Thursday, October 11, 2012

Deepak Chopra remains elusive

Deepak Chopra, the Indian-born author of some 19 New York Times bestsellers, abandoned a prestigious career in medicine (he taught at Tufts and Harvard) to become one of the world's best known gurus, as well as the head of a Chopra-centered empire that seems to be based on a mixture of commercial savvy and spiritual eclecticism.

No one can accuse Chopra of being out-of-step with a media-driven society. He's a cable TV regular, the producer of a cosmically oriented video game and a New Age icon.

No question, Chopra could be the subject of a fascinating documentary, but Decoding Deepak, a film made by Chopra's son, Gotham, is not that movie. Although Gotham tags along with his father during a visit to a Thai monastery and although he shows that his wealthy dad has a taste for first-class hotels, it's difficult to watch Decoding Deepak without wondering whether Gotham has the stomach for a rigorous examination of his father's life and beliefs.

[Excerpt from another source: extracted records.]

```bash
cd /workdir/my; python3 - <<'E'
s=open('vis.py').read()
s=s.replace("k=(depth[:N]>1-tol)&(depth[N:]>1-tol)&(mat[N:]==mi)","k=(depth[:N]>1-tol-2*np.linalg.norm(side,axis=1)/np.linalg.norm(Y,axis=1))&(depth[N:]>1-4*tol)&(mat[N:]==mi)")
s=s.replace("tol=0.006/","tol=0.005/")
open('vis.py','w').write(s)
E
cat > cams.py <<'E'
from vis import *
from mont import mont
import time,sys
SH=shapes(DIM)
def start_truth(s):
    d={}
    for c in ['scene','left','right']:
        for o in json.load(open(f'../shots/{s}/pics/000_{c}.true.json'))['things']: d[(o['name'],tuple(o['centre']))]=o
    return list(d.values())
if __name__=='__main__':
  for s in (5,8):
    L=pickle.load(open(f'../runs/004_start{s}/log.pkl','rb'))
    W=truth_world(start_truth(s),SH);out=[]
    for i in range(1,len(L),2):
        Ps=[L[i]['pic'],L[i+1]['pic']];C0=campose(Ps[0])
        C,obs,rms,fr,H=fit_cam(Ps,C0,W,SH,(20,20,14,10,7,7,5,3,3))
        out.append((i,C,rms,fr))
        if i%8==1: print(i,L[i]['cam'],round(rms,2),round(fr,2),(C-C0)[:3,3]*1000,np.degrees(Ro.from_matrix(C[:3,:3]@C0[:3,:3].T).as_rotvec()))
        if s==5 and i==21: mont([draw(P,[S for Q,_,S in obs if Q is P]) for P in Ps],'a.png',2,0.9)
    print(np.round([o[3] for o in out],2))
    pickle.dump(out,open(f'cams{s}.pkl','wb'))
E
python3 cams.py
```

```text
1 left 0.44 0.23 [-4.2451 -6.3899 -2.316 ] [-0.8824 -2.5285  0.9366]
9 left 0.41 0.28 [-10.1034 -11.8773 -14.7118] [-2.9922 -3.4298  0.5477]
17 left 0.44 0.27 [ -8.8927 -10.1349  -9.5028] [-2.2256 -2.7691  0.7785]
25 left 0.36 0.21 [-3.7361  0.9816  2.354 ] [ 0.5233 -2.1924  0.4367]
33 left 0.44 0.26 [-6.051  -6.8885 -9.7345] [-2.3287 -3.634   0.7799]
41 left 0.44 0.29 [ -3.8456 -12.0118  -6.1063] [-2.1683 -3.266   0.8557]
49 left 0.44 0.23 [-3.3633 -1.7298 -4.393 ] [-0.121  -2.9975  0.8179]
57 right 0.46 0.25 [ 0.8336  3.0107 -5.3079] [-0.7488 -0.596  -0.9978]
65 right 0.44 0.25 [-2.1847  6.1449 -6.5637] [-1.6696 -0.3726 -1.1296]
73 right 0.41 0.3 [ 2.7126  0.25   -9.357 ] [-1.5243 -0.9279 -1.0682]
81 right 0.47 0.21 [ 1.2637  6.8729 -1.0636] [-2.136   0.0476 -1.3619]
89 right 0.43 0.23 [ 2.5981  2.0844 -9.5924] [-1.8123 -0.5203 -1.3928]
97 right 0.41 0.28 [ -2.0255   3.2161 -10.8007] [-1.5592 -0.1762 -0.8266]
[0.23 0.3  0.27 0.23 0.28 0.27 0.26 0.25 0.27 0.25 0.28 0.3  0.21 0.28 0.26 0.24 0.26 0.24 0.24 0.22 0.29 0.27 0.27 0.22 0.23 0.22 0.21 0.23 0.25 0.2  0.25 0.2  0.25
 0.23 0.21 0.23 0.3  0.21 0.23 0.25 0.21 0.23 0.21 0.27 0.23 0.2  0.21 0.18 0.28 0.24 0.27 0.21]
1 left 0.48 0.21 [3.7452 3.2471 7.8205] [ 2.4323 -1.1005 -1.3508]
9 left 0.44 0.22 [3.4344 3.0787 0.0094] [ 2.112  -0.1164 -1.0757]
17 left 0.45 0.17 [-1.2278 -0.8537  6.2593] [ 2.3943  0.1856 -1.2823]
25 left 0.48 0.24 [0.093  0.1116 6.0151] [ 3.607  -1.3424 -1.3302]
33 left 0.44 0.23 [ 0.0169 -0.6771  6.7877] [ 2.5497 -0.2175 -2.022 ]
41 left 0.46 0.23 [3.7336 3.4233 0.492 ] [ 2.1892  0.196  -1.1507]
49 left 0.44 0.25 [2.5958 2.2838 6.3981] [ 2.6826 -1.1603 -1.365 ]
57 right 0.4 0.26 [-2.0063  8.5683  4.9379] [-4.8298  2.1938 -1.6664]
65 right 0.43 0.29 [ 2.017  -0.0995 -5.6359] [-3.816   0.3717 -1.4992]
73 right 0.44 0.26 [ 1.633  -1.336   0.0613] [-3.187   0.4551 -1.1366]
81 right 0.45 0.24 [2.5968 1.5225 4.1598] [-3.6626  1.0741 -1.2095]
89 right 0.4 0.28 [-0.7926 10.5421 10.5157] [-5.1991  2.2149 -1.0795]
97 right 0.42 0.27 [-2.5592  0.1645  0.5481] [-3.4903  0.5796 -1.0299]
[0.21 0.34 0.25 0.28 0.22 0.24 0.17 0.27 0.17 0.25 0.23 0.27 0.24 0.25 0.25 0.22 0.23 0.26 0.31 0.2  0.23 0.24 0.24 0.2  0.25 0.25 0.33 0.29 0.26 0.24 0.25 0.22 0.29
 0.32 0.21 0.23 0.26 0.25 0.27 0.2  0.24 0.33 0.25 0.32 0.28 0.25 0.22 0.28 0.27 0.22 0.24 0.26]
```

The so-called "contradictions" in Chopra's life -- he may be as addicted to his BlackBerry as any busy executive -- hardly seem definitive. Why not enjoy a good hotel and also be interested in spirituality? Impoverished people aren't necessarily saints, and rich men are as likely to be sagacious as anyone else.

It's interesting to see Chopra's fancy retreat center in Sedona, Ariz. and to watch as Chopra navigates what appears to be a media-dominated life, but Gotham doesn't do enough to examine his father's ideas and beliefs.

Chopra's assertion that he neither has been born nor will die -- an idea borrowed from Buddhism -- comes off as hollow without some real explanation. It also would have been nice to hear from a few of Chopra's critics.

Despite intriguing informal glimpses of a famous man, the movie doesn't probe deeply enough to bring us true understanding of either Chopra or his views.